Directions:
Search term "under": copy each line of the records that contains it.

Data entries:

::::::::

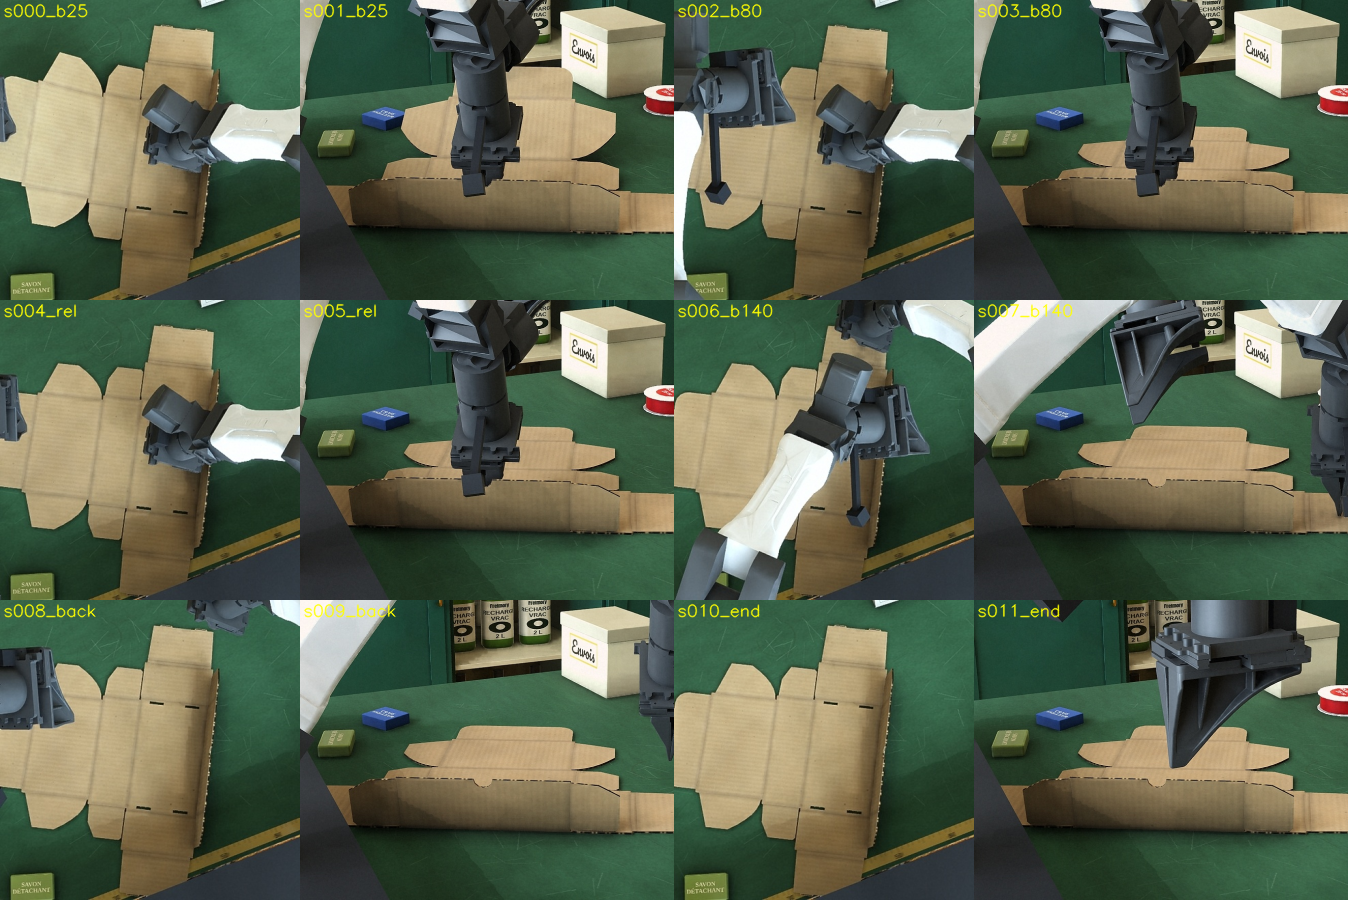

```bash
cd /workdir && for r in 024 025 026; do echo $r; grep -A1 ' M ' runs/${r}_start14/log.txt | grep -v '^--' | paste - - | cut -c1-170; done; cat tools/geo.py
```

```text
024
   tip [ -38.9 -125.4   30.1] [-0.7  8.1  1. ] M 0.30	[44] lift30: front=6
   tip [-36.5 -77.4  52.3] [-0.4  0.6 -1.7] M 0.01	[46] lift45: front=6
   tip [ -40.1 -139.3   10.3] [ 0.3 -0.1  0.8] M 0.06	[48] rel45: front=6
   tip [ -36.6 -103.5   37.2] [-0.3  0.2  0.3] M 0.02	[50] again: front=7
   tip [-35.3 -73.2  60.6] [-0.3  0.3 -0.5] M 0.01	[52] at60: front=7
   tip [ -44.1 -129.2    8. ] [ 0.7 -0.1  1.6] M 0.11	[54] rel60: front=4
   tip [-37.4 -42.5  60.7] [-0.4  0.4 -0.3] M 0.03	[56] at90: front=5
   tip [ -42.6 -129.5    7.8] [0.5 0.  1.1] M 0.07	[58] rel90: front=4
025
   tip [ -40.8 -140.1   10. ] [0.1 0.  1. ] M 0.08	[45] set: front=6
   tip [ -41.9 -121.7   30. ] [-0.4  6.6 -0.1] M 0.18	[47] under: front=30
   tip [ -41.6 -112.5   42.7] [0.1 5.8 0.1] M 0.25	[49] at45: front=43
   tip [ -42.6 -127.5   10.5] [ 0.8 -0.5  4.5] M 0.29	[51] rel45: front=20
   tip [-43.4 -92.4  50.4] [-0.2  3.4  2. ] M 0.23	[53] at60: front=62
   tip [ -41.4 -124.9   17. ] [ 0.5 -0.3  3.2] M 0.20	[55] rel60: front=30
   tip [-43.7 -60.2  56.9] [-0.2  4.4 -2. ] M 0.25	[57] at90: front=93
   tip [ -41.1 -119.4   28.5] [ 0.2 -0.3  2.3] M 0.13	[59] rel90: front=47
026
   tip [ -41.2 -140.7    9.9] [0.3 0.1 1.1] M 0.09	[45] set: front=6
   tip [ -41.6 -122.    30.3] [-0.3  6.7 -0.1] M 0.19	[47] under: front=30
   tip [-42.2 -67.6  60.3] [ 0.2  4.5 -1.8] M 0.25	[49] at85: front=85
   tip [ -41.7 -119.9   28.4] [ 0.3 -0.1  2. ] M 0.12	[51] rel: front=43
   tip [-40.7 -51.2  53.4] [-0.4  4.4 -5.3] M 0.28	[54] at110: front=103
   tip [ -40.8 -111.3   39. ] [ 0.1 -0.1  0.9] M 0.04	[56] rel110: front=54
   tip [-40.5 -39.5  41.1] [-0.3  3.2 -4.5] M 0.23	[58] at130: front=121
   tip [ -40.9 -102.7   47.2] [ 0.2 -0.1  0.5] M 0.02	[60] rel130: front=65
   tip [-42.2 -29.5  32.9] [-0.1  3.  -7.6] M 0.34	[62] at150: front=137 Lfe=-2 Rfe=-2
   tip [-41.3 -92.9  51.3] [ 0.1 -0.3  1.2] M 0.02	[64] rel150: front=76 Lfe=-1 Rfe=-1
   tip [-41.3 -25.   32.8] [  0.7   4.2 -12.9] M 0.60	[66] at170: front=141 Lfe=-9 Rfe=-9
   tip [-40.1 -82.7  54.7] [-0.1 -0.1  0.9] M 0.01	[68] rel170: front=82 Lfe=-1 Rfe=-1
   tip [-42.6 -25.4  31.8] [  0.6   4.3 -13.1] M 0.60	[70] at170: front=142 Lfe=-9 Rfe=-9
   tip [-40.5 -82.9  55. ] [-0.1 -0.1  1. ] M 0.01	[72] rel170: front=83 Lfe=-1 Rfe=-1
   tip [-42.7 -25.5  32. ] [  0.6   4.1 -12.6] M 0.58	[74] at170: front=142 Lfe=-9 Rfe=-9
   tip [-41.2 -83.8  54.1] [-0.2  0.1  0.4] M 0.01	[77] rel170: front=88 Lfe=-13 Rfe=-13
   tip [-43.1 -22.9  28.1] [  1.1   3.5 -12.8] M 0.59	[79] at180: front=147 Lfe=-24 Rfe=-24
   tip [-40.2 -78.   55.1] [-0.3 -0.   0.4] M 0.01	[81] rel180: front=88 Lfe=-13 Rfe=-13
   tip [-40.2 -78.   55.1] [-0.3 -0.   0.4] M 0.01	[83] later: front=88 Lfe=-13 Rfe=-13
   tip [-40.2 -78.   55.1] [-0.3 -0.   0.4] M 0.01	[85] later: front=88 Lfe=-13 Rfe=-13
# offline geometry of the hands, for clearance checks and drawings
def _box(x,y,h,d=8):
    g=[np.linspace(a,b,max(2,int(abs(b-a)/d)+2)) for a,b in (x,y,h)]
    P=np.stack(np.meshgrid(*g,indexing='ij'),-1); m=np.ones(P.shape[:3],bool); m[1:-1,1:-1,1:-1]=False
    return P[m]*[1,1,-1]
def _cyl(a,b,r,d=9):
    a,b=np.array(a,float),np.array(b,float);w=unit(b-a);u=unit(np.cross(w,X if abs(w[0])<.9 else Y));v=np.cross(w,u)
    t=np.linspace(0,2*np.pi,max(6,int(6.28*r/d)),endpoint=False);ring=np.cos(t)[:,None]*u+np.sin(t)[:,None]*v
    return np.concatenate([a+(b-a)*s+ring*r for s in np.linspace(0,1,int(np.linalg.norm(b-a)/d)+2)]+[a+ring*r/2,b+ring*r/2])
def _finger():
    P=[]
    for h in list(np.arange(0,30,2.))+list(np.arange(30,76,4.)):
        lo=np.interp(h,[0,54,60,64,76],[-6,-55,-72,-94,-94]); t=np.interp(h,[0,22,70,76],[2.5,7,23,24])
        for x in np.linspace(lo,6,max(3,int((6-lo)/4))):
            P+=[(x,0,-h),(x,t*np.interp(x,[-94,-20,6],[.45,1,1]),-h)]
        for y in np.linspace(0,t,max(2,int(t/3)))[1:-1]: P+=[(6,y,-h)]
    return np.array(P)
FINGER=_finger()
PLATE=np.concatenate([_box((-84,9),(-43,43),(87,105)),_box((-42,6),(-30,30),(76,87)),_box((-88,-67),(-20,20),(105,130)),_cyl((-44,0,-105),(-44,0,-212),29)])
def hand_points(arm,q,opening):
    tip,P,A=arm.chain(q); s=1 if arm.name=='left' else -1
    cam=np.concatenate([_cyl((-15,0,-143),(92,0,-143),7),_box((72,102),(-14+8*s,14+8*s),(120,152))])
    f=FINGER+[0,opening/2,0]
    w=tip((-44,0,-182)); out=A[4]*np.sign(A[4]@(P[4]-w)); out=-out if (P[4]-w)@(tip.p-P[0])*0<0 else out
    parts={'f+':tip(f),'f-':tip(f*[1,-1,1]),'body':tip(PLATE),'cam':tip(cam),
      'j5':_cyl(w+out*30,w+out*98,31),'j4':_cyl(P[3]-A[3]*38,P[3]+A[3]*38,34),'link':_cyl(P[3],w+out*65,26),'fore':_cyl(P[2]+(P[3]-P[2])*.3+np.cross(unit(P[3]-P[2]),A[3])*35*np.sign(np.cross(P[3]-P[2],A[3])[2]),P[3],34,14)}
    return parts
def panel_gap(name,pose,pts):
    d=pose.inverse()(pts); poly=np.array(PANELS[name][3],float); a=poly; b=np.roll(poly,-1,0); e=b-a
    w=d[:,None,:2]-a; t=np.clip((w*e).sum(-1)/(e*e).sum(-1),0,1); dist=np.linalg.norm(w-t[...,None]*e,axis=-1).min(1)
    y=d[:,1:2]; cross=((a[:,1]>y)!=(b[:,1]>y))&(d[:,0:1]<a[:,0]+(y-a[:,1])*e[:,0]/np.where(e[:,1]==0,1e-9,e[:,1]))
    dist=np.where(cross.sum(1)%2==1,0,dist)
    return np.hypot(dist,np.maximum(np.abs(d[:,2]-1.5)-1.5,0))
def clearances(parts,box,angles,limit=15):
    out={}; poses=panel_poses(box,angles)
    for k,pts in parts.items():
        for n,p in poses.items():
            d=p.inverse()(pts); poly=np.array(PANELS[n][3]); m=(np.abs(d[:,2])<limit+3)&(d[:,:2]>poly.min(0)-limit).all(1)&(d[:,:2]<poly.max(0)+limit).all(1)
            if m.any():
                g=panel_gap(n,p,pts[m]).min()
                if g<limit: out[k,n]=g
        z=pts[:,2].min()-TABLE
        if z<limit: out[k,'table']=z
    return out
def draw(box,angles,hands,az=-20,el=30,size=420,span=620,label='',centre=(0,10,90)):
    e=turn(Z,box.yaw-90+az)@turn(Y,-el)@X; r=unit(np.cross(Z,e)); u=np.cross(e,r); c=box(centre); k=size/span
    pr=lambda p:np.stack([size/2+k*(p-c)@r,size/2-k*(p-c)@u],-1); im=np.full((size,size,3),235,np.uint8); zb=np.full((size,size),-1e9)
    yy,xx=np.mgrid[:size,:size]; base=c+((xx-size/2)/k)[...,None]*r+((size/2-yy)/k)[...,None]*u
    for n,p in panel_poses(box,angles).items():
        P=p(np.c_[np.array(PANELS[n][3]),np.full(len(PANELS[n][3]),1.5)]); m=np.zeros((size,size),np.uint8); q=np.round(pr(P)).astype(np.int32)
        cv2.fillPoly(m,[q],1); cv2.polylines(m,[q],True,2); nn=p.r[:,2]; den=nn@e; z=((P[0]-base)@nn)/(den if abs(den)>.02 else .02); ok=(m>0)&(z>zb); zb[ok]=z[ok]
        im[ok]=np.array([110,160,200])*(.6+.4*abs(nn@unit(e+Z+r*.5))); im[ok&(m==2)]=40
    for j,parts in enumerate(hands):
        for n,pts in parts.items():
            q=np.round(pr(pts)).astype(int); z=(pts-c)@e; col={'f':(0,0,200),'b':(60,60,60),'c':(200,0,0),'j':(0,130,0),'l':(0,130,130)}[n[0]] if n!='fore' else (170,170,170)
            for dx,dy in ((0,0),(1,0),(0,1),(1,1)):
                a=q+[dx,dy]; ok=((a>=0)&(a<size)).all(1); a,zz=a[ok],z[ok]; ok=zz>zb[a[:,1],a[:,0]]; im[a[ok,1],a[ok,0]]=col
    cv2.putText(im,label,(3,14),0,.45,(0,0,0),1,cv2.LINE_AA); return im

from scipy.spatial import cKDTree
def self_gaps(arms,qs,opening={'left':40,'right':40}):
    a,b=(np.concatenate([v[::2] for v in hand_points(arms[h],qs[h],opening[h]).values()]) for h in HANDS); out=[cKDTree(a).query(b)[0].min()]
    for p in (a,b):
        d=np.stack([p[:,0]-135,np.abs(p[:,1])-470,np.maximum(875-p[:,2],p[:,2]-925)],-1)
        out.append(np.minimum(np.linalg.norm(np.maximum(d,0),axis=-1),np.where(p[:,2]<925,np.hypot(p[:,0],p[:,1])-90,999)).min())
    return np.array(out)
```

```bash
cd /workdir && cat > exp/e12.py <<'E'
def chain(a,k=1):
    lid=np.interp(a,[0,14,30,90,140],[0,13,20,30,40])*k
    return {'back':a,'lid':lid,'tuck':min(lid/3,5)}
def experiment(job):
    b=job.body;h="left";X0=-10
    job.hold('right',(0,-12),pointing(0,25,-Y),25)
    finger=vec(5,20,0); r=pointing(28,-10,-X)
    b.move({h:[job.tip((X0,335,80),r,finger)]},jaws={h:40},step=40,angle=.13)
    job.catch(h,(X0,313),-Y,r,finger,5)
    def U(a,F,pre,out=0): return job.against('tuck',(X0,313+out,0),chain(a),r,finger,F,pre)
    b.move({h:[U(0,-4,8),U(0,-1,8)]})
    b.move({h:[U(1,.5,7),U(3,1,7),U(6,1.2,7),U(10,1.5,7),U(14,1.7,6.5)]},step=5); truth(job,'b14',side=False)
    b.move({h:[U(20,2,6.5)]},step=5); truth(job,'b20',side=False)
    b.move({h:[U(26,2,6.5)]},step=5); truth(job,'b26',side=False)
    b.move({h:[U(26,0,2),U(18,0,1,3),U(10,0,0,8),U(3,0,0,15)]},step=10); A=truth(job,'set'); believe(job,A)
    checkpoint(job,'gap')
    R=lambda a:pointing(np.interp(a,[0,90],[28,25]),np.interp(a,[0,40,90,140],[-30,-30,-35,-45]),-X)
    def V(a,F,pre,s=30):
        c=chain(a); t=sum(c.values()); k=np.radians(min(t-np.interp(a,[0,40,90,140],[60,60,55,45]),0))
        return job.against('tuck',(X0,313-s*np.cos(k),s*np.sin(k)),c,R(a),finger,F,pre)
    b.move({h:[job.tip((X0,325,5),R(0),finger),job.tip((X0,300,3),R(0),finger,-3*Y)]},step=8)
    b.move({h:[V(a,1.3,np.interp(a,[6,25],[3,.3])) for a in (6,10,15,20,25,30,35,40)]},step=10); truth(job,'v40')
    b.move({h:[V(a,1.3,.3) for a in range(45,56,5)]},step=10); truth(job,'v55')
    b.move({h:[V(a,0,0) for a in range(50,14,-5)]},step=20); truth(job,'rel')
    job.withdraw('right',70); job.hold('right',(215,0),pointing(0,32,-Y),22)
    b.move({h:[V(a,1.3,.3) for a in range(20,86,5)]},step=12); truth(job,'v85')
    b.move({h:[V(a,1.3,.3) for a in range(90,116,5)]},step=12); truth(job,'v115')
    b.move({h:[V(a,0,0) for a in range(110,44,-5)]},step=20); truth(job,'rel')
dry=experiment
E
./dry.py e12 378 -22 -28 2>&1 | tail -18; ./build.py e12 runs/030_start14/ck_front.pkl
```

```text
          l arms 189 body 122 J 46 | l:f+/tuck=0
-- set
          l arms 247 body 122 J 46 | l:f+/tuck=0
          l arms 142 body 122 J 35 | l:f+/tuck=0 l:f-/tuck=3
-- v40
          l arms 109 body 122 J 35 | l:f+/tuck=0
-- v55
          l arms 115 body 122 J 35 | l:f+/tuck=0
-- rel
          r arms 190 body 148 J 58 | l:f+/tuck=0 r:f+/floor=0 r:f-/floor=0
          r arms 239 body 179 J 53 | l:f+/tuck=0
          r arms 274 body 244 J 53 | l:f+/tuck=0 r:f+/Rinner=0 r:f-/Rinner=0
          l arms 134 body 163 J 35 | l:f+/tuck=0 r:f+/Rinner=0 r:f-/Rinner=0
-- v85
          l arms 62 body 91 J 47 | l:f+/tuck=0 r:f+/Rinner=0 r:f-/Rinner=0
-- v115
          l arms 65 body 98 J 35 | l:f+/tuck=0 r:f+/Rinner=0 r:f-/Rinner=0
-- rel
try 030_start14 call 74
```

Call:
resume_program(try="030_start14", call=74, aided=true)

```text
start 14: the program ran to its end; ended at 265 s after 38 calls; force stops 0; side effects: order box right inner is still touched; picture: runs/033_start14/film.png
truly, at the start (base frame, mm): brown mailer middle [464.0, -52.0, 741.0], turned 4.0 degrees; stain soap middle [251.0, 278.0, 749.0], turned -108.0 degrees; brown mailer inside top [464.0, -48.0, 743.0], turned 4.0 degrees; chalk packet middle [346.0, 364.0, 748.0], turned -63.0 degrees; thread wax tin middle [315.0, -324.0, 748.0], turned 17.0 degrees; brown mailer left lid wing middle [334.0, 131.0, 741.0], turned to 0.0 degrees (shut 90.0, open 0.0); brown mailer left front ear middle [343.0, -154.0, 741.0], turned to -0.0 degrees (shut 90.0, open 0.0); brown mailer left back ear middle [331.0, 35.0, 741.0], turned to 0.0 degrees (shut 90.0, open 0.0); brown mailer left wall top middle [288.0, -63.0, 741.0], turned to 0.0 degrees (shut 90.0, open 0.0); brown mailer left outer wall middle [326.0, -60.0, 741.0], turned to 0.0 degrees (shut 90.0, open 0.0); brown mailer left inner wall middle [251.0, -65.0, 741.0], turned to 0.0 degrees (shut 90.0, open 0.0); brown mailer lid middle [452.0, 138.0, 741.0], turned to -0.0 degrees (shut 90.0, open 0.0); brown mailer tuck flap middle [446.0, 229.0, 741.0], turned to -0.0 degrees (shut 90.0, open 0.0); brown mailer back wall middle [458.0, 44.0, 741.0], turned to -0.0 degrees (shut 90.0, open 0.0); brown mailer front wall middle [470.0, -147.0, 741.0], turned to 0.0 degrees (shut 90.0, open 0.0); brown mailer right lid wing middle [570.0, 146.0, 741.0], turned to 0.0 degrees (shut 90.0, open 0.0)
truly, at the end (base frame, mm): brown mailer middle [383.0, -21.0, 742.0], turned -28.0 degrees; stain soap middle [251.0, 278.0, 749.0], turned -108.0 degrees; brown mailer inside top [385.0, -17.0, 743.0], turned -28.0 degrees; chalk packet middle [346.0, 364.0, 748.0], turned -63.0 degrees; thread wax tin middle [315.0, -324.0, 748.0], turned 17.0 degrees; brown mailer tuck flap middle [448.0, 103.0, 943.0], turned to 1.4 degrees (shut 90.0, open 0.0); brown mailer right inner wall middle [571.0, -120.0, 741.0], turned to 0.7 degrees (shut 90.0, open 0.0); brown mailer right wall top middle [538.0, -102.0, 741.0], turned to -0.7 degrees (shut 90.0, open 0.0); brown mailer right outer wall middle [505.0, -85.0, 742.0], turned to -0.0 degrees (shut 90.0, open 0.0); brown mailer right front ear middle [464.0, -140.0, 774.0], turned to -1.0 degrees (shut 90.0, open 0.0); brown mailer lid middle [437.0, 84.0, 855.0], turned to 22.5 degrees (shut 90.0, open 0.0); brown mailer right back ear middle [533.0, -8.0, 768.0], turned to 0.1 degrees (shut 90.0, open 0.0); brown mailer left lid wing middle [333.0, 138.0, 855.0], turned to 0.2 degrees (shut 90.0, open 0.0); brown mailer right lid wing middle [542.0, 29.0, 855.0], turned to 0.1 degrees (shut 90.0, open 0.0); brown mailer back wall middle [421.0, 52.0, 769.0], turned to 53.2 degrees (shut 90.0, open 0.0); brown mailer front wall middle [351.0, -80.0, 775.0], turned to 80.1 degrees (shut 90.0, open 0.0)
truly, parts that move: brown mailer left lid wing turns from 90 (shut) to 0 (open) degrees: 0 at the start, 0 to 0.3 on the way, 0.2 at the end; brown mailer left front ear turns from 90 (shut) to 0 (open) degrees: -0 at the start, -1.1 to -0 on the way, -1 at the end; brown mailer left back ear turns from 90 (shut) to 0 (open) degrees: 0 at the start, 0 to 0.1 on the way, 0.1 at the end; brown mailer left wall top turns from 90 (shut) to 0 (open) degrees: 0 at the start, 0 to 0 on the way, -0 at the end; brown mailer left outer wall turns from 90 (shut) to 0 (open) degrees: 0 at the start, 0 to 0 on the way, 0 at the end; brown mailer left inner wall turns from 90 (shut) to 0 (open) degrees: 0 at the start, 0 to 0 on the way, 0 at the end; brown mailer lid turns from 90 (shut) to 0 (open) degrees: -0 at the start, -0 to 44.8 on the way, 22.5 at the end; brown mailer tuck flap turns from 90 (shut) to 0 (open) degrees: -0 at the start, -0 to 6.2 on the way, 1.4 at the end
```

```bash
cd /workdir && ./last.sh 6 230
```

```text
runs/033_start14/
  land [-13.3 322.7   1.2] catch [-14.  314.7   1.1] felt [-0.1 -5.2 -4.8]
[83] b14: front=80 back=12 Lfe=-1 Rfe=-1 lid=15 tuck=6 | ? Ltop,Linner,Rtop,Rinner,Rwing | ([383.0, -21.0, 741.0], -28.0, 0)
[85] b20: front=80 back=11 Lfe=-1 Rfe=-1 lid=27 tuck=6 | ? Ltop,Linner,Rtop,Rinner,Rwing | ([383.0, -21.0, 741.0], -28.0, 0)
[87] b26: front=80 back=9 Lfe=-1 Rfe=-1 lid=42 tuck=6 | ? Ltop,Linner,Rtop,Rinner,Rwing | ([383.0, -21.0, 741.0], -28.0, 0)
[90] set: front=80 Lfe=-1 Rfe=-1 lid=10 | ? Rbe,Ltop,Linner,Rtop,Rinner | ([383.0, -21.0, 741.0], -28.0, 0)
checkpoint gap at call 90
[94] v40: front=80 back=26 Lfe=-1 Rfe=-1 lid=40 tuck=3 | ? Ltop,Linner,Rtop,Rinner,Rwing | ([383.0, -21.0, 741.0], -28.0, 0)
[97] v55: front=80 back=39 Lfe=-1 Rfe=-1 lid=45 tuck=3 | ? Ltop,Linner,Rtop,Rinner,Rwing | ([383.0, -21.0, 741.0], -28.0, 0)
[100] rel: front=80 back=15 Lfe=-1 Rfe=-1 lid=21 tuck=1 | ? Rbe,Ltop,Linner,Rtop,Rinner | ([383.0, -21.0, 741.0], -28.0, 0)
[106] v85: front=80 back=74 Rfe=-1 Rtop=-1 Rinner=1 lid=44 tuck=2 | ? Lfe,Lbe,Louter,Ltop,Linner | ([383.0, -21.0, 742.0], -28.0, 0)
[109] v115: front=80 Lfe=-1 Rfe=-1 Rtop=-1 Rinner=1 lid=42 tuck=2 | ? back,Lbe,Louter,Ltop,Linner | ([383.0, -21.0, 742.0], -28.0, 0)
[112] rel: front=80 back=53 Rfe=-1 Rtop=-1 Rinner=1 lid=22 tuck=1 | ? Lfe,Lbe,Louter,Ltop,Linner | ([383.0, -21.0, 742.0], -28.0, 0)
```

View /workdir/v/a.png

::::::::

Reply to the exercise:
   tip [ -41.9 -121.7   30. ] [-0.4  6.6 -0.1] M 0.18	[47] under: front=30
   tip [ -41.6 -122.    30.3] [-0.3  6.7 -0.1] M 0.19	[47] under: front=30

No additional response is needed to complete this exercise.